Ontario? What rules?

………and 25 Grosvenor Street pretends not to know.

September 7, 2018

Minister Michael Tibollo,
Ministry of Community Safety & Correctional Services,
25 Grosvenor Street, Toronto

Re: It ain’t easy!

Dear Minister Tibollo:

I characterize your unflattering assessment of the previous government’s management of MCCS as partisan, and frankly dishonest. I concede a lack of experience in this portfolio leaves you unaware of the walls Marie-France Lalonde, David Orazietti, and Yasir Naqvi encountered. Surely you can’t believe these Liberal ministers didn’t attempt to push an elephantine bureaucracy towards a more enlightened 21st century purposeful perspective?

My specialty focuses more on provincial jails than policing, and the 2016 appointment of Howard Sapers as the Independent Advisor on Corrections’ Reform to the Ontario Government was welcome and progressive. That Bill 195 which adopted several of his recommendations never received Royal Assent is a setback, and I urge you to review Mr. Sapers’ work as you go forward with your agenda.

Know though that any overt staff sycophantic enthusiasm for whatever you propose will be coupled with a shrouded obstructionist determination to derail change. CBC’s August 23 posting, “Convicted drug dealer faced ‘oppressive’ conditions inside Toronto jail, judge rules” is only one instance of how little concrete has been accomplished to bring Toronto South Detention Centre’s operations up to standard. And, I’ve exampled but one facet in one institution.

MCCS needs an enema. It won’t be easy.

cc Sam Erry, Deputy Minister/Corrections

Michael Tibollo is a rookie Ontario Progressive Conservative MPP who came under strong criticism for wearing a bullet-proof vest on a police ride-along in Toronto’s Jane and Finch neighbourhood, a predominantly black community with a history of gang violence.

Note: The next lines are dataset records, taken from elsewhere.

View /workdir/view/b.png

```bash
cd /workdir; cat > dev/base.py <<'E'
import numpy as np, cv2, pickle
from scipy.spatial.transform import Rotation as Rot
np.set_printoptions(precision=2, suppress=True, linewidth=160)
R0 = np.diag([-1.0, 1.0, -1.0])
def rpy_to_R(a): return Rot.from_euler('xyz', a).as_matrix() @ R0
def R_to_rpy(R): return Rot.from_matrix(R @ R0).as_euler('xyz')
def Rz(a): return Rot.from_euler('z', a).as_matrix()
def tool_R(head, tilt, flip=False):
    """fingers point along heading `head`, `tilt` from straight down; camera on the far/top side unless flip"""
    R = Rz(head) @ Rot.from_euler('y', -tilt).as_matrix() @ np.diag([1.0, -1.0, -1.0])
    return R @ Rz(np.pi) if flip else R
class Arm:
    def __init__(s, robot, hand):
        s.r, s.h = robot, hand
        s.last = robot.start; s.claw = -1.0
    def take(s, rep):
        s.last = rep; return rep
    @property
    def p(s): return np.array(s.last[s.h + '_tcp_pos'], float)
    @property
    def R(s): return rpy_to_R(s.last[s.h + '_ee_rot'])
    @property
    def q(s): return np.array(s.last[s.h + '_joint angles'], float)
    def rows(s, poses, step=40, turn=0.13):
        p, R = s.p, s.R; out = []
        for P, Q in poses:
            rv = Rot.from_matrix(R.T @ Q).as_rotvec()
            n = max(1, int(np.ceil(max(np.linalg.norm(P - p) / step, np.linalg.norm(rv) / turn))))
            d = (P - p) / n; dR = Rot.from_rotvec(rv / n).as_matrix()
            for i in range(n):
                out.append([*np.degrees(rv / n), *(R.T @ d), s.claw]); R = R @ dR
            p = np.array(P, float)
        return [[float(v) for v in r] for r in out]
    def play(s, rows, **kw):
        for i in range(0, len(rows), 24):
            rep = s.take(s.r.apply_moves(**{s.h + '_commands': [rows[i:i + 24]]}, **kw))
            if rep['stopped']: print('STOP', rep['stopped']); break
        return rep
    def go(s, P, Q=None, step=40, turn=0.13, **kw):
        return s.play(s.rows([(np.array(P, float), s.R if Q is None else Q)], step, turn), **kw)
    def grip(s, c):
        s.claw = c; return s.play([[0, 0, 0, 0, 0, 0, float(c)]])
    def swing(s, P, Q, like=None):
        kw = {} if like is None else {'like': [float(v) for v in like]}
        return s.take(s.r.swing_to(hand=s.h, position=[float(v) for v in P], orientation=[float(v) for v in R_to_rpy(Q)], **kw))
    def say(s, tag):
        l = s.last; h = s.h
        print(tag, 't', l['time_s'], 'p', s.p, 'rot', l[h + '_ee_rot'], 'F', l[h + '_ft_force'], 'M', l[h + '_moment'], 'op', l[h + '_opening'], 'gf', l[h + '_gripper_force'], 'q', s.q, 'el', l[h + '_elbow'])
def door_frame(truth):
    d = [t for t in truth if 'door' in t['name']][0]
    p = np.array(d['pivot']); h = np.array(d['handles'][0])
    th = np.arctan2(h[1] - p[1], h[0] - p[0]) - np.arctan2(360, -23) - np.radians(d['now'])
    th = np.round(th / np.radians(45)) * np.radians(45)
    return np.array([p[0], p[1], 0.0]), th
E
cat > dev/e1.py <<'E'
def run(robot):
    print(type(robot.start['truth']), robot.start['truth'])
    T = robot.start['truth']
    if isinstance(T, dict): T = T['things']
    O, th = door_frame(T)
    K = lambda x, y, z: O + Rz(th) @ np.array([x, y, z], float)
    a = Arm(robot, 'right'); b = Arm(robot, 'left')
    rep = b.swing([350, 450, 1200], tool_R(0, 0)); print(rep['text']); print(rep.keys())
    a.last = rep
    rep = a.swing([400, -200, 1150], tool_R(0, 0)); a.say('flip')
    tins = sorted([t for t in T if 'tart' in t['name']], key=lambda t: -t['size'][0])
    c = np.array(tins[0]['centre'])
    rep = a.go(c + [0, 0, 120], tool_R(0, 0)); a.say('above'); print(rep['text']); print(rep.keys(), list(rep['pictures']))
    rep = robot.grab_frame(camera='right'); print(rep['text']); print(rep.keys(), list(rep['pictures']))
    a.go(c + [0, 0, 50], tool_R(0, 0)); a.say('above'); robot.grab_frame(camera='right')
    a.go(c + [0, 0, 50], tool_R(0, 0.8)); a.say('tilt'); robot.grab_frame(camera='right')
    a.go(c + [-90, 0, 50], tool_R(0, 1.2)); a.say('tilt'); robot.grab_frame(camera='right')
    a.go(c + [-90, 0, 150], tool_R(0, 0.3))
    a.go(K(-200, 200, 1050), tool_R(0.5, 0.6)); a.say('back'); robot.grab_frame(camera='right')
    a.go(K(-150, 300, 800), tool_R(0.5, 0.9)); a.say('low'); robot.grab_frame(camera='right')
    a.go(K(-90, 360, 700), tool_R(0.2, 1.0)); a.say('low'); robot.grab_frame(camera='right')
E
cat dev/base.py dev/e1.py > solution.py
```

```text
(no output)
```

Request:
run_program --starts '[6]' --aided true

The CBC posting cites frequent lockdowns and poor treatment in freeing a small-time drug dealer from the Toronto South Detention Centre. Justice Katrina Mulligan noted “unduly harsh custodial conditions” at TSDC in her ruling, described them as “qualitatively oppressive and physically detrimental”, aggravated by “questionable” medical treatment. Judges continue to message Ontario’s ministry in many decisions for what they consider a bad situation.


Oath of Allegiance

“I, …………………… , do swear that I will be faithful and bear true allegiance to Her Majesty Queen Elizabeth the Second, her heirs and successors according to the law.
So help me God. (Omit this phrase in an affirmation)”

Oath of Office and Secrecy

“I, ………………….. , do swear (or solemnly affirm) that I will faithfully discharge my duties as a civil servant and will observe and comply with the laws of Canada and Ontario, and, except as I may be legally authorized or required, I will not disclose or give to any person any information or document that comes to my knowledge or possession by reason of my being a civil servant.
So help me God. (Omit this phrase in an affirmation)”

These are the oaths sworn by Ontario’s civil servants, including guards and staff at the province’s jails.
So, what do they mean to our jail guards? Not much.


We have anecdotal evidence in two specific areas, primarily at Toronto South Detention Centre, although conditions should be considered uniform throughout the provinces prison industry.

Nothing has changed in Ontario in spite of the previous government’s commitment to improve MCCS and plans by the new government to do the same. Institutional staff is not paying attention to policy, procedure, or the law in some cases, if it doesn’t meet an anti-inmate agenda, believing guards and middle-management can act with impunity.

Reducing the use of solitary confinement as an objective prompted guards to create segregation cells on population ranges. They simply select the most isolated cell on a range, use it for segregation, allow the subject inmate out for two hours per day as prescribed, but only when other inmates on that range are locked away.


What’s the problem? Manifold and many, no question, and they won’t be resolved even with a total rethinking of the penal system. A requisite first step though is accountability, now nowhere to be seen. And good luck to anyone at MCCS to get that idea past the guards’ union!


One thought on “Ontario? What rules?

  1. “Correctional ministry won’t release video of inmate’s last hours.” I don’t understand how this statement could exist. Isn’t this obstruction of justice? Why can’t the OPP just enter the ministry’s office and take the video. Civil and administrative rights are essential but when it impacts the course of justice there should be no rights to protect the irresponsible obstruction of evidence. Marshal law is frightening but essential in certain circumstances. That’s, of course, is only good with responsible government. Do we have responsible government at any level? There are a lot of “Little Trumps” throughout starting at the top.